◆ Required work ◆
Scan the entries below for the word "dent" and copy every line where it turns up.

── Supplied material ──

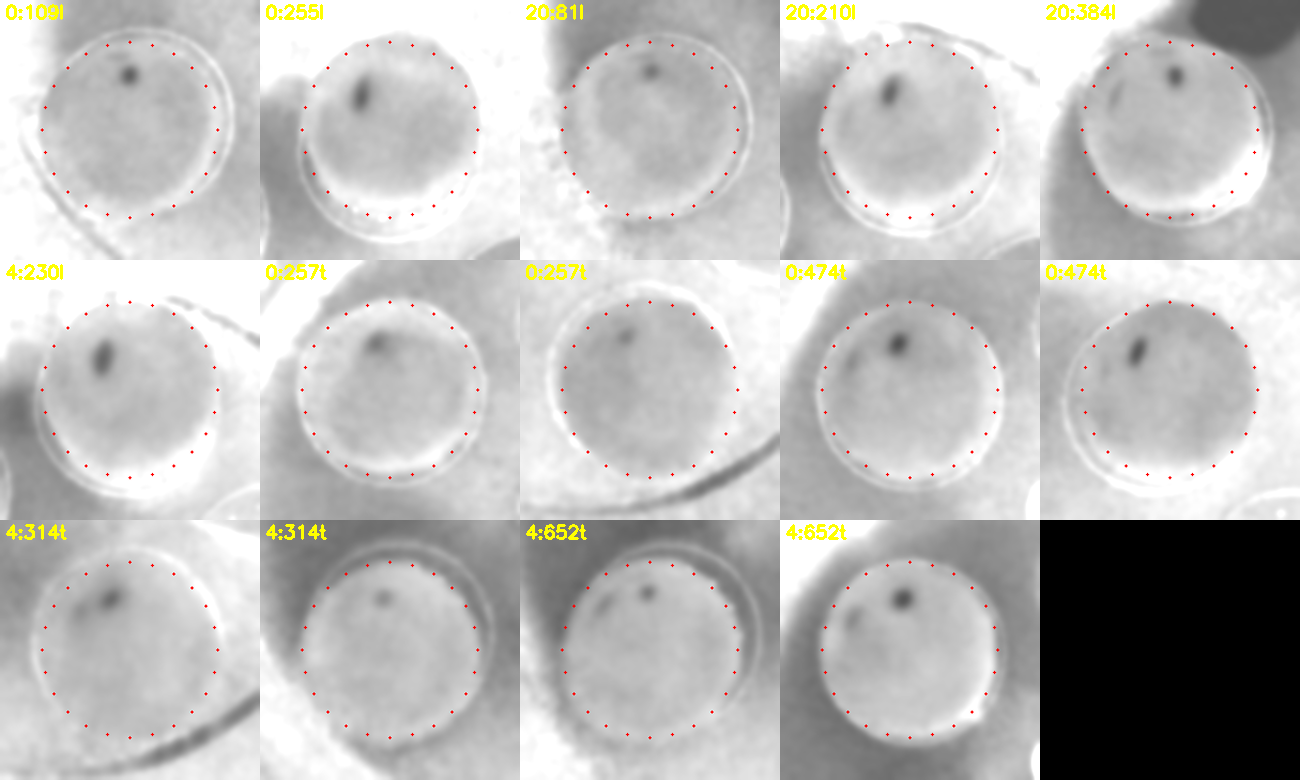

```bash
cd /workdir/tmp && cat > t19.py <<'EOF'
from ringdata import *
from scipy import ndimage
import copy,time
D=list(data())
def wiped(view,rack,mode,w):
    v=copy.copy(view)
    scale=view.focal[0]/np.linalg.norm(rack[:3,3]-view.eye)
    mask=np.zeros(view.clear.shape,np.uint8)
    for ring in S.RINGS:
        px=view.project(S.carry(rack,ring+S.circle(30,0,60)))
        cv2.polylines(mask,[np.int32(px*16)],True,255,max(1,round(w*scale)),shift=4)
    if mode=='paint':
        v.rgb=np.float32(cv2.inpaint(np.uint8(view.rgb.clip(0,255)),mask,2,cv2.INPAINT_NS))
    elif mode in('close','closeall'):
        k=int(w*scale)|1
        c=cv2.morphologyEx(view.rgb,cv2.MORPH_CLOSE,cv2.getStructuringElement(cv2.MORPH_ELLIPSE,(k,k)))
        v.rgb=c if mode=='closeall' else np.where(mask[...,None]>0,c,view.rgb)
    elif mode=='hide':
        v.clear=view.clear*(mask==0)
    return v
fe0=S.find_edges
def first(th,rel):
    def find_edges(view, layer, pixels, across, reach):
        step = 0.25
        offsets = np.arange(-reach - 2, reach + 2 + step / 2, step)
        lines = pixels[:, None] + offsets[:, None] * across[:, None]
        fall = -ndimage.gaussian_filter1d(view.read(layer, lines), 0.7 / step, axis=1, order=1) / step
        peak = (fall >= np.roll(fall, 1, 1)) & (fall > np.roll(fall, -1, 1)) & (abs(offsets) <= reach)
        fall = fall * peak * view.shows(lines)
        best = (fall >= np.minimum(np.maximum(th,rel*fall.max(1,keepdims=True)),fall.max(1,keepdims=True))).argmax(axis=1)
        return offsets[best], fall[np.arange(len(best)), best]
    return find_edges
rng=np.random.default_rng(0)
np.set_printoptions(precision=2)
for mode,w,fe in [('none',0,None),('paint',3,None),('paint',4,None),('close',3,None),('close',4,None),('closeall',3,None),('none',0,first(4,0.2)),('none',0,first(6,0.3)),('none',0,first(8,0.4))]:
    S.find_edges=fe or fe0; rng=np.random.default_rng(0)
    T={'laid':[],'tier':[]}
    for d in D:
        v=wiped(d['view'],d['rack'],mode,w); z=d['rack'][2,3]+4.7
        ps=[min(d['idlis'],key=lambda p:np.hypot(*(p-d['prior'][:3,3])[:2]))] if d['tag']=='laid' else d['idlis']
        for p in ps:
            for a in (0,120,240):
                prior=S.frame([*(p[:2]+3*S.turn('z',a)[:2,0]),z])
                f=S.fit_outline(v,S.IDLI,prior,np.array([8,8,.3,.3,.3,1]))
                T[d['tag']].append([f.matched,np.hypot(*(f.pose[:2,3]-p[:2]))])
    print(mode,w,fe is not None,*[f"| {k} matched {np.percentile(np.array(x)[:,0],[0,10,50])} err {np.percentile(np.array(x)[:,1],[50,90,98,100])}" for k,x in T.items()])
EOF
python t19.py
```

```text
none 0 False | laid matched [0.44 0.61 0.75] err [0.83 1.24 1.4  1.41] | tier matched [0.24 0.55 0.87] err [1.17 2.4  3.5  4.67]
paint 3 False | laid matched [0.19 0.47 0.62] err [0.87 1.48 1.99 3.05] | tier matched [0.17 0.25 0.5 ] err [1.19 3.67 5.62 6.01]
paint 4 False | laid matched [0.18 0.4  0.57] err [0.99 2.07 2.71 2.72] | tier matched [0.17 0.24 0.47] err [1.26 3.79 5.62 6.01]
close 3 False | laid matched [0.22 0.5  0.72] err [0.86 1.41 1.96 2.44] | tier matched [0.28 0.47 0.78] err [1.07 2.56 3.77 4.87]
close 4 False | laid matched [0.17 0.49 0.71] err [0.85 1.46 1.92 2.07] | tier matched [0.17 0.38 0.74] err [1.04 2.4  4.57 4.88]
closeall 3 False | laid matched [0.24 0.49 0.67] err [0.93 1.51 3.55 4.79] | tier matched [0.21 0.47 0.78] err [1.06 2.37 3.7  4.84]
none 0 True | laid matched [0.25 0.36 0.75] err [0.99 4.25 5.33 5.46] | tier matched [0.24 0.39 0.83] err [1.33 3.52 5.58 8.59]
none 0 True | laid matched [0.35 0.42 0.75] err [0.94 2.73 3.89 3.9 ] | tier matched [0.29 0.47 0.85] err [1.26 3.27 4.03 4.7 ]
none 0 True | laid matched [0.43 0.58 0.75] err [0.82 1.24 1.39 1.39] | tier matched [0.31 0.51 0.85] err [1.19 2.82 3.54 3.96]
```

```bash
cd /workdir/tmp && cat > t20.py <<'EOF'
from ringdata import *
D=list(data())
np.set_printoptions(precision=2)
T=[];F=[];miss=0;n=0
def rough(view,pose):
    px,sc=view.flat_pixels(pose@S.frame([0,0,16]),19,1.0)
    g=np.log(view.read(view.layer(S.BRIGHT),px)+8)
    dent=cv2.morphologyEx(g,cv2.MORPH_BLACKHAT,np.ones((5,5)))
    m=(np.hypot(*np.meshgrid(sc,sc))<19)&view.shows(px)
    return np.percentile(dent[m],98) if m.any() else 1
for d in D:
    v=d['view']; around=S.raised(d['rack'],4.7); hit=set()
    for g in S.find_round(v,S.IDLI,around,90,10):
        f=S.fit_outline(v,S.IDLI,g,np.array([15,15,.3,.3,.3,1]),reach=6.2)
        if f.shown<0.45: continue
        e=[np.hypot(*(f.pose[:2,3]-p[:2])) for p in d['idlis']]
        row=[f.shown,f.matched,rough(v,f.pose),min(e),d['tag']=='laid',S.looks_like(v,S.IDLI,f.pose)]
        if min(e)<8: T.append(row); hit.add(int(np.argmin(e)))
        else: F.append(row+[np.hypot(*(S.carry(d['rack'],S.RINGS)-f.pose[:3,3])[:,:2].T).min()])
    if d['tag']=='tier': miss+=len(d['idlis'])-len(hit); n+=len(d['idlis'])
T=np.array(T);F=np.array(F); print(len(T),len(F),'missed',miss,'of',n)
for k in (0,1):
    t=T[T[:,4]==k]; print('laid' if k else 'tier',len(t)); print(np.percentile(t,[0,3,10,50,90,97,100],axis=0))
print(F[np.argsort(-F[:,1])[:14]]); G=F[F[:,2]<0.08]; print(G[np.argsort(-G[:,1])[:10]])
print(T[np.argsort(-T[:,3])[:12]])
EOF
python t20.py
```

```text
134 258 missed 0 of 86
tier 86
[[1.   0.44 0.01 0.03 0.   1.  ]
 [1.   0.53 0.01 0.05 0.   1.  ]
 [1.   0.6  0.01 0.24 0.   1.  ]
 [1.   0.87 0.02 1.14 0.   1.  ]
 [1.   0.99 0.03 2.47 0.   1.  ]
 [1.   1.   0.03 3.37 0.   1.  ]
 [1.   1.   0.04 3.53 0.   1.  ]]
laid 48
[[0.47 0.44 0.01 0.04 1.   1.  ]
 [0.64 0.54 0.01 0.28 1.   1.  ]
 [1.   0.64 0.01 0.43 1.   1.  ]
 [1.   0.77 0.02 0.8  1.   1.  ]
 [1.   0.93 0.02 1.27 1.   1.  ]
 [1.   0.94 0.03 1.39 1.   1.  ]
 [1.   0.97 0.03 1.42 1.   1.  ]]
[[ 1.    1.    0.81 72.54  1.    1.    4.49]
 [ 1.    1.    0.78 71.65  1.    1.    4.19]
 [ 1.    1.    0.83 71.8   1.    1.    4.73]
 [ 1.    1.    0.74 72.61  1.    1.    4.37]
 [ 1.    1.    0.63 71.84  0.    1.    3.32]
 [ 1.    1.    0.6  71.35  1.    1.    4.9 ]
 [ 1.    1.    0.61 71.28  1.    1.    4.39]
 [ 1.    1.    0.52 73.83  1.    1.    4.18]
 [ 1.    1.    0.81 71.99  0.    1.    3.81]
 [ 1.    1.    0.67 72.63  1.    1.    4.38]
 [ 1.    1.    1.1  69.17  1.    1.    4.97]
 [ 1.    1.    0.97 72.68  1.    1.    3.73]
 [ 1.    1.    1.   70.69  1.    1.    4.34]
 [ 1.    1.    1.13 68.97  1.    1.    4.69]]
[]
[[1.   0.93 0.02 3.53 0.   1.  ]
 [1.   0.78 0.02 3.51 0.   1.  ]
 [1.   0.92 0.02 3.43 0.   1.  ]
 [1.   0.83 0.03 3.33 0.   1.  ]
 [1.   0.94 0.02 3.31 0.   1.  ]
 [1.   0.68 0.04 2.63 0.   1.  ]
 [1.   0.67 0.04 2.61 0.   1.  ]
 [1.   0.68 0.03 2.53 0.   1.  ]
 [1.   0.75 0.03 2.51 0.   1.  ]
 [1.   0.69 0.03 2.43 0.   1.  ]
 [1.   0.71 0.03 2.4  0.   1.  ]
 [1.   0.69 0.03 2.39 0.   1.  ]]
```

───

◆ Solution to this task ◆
    dent=cv2.morphologyEx(g,cv2.MORPH_BLACKHAT,np.ones((5,5)))
    return np.percentile(dent[m],98) if m.any() else 1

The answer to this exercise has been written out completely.